Moreover, the Fund has argued that the proposed amendments are intended to address current disparities and ensure that accident victims, regardless of their socio-economic status, receive full benefits from the Fund.

The Road Accident Fund is a government-funded scheme that provides compensation to victims involved in a motor vehicle accidents in South Africa.

According to the proposed changes, medical aid members and medical insurance holders will no longer be able to claim for medical expenses incurred.

This is expected to lead to higher medical aid premiums.

The new rules also require foreigners to provide proof of legal residence in the country at the time of the accident before they can make a claim.

Furthermore, pedestrians or drivers under the influence of alcohol will not be eligible for compensation from the Fund.

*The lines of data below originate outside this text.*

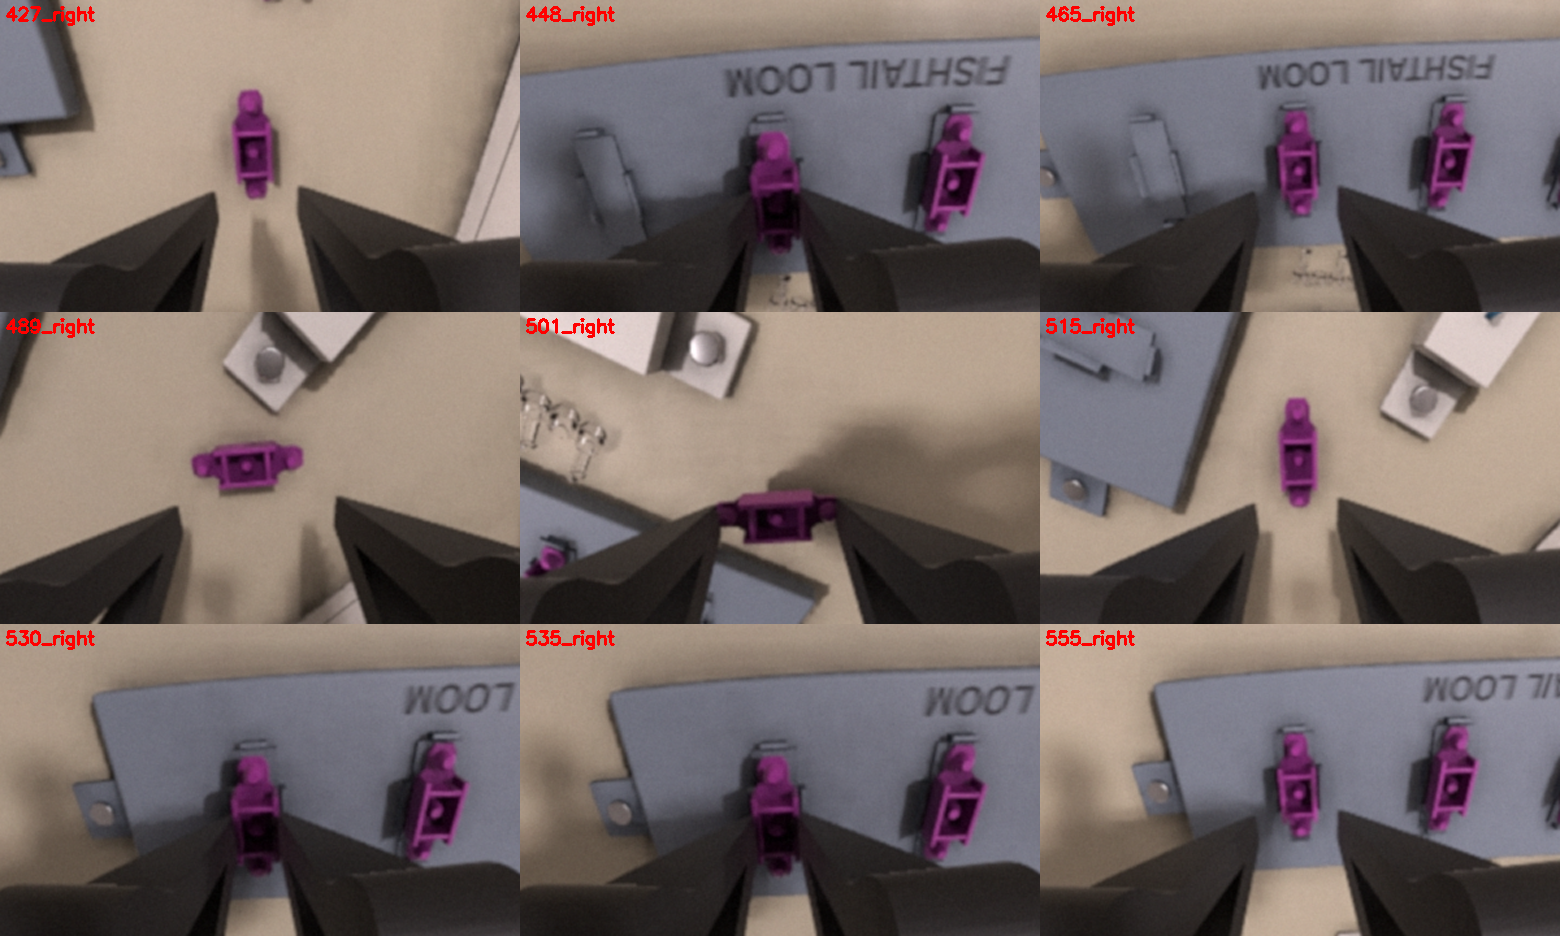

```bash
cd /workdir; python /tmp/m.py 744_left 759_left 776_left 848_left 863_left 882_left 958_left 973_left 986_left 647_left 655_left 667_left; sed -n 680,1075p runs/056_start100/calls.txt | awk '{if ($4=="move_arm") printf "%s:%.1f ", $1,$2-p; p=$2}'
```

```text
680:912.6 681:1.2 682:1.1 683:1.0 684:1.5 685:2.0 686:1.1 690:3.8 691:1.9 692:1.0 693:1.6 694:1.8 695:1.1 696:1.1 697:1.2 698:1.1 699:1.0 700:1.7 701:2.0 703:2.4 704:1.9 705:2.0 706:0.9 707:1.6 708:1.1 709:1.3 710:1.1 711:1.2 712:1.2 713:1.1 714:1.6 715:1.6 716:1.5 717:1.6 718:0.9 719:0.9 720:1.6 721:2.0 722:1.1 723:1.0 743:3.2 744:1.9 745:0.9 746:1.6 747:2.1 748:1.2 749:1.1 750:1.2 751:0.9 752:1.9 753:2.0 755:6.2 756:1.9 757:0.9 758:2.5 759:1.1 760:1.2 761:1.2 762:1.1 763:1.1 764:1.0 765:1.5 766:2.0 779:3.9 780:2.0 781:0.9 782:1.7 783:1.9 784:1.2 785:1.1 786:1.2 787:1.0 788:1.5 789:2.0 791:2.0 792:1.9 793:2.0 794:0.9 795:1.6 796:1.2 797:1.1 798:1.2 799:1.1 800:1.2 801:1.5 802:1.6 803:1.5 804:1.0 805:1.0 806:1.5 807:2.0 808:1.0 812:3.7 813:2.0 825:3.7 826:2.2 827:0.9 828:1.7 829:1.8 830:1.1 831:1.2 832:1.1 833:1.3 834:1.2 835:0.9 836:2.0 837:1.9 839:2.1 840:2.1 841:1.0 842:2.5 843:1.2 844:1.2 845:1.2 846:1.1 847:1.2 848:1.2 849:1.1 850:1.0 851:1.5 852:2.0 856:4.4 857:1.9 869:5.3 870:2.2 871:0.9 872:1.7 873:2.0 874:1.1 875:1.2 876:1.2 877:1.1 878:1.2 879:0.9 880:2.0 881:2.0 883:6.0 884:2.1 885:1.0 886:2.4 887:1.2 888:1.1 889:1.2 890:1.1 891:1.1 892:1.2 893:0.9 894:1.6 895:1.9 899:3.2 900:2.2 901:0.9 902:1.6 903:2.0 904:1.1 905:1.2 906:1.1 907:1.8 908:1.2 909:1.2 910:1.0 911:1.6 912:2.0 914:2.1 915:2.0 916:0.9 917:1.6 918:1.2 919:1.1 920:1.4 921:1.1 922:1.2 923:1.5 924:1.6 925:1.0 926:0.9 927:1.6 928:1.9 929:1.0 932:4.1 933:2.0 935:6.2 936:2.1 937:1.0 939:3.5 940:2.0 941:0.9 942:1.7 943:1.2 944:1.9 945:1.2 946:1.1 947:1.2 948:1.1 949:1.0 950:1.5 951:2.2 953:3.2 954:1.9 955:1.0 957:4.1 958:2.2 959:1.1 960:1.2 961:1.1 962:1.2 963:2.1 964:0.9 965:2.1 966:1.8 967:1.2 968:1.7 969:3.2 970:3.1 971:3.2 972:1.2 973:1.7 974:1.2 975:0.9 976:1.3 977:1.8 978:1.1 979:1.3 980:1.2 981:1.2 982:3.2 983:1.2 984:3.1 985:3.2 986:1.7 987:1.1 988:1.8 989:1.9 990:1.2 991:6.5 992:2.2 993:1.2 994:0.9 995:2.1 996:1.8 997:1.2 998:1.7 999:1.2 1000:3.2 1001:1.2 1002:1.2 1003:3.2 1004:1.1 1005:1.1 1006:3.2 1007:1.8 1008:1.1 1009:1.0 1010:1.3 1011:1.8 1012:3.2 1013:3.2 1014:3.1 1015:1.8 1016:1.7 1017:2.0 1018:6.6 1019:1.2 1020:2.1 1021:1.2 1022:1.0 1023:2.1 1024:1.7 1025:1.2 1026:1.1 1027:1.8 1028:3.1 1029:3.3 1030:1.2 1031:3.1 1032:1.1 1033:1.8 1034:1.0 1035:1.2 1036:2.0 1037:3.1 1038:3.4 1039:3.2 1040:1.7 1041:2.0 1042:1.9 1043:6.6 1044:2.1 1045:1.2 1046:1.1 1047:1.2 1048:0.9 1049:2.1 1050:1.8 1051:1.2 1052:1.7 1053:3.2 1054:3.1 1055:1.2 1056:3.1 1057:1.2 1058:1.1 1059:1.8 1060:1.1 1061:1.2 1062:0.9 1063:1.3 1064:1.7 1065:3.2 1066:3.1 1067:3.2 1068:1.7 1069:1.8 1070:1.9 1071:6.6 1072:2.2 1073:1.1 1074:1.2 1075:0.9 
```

Legal experts argue that these changes may harm accident victims and suggest that the RAF should instead focus on addressing maladministration and corruption within the system.

The Haslam partners explain, “There are vast exclusions introduced to no apparent reason such as pedestrians crossing a highway will be none suited; non citizens may not claim. There is rampant maladministration from managerial level down.”

RAF acknowledges the shortcomings of its current system, which has resulted in those who have received lower benefits when claiming from the fund.

In response, RAF intends to revise its social benefits scheme, which currently requires claimants to undergo assessments by lawyers and actuaries.

Road Accident Fund Bill | Dr Aslam Dasoo on the proposed amendment

Moreover, RAF emphasizes that those who are opposing these changes are doing so to benefit themselves.

CEO of RAF, Collins Letsoalo says, “You are going to see a very  strange phenomenon coming from lawyers calling themselves civil society they are going to form organisations that are going to try and fight this last time there was a road accident benefit scheme we  saw new a organisations of lawyers being formed.”

RAF has announced that medical aid providers are not authorised to require reimbursement from their members, who have made claims from the Road Accident Fund.